No, they said apologetically, there was a fire in our Archive twenty years ago, no-one who’s left remembers it , and we’ve no idea what it looked like.

But last week, the Embroiderers Guild stand was selling off various donated stashes, and among the threads, there was some Anchor Flox!

So a couple of bundles have come home with me, and in a few weeks, when I’ve finished Anthea Darracot, I shall leaf through those “Needlewoman” magazines for something gently frivolous to use them in.

A scarf called Anthea

A book is open on the floor, showing an embroidery patttern and part of the finished article. On top of the book is a tumble of golden yellow fabric.

Just recently, I have been feeling rather bereft of the sort of simple embroidery that passes the time pleasantly. I’ve been assembling the Amarna pieces, and while they certainly engender a sense of achievement, it has not been relaxing. I had a couple of periods in the offing when a bit of stitching in public was in order, so I was looking for something that could be worked in the hand, with a minimum of materials.
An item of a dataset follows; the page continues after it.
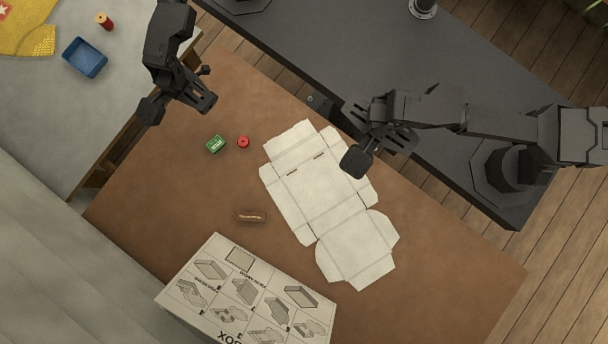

In one of my favourite Georgette Heyer novels, “The Unknown Ajax”, the heroine (Anthea) is seen, in one tiny incident, following instructions from “The Mirror of Fashion” to make a reticule (handbag) in the shape of an Etruscan vase, so when I was leafing through “Jane Austen Embroidery” in search of inspiration for a quick, easy to carry project, and my eye lit on a circular design inspired by an Etruscan design from The Lady’s Magazine of around 1808, it leapt out at me.

The fabric is open over a lap, and you can see rough chalk lines and a few rows of chain stitch.

But I have a scarf, not a cushion, so the adapted pattern is going to readapted, and what’s more, this is just a little something to remind me that I really do love embroidery. I’ve been spending so much time on finishing the Dreams of Amarna pieces, that I’ve done almost no real embroidery for months, and I miss it. So this is simple, sketched on by eye, not seeking perfection, just, if anything, charm. I’m going back to what I learnt from the Great Lady’s Magazine Stitch Off, drafting by hand and trusting myself to make something that is as close to accurate as I need it to be.

And indeed, with just a needle and my thread (white cotton floche), I was able to travel very light, and sit quietly stitching in the places where I needed to be present but not unoccupied, stewarding an exhibition and waiting in waiting rooms. It attracted attention, of course, but that merely offers the opportunity to evangelise on the pleasures of embroidery.

The fabric is laid out on the floor, showing the design in progress.

Since I didn’t even take scissors, I wasn’t able to finish lines of stitching which would take less than a length of the floche, but I can come back to that. I’ve also decided that I’m going to stitch the same pattern (approximately) on the other end of the scarf. I’m fond of this sort of goldeny mustardy colour, and it will be very cheering to wear when I’ve finished it!

My apologies, Anthea – when I’ve finished her, of course!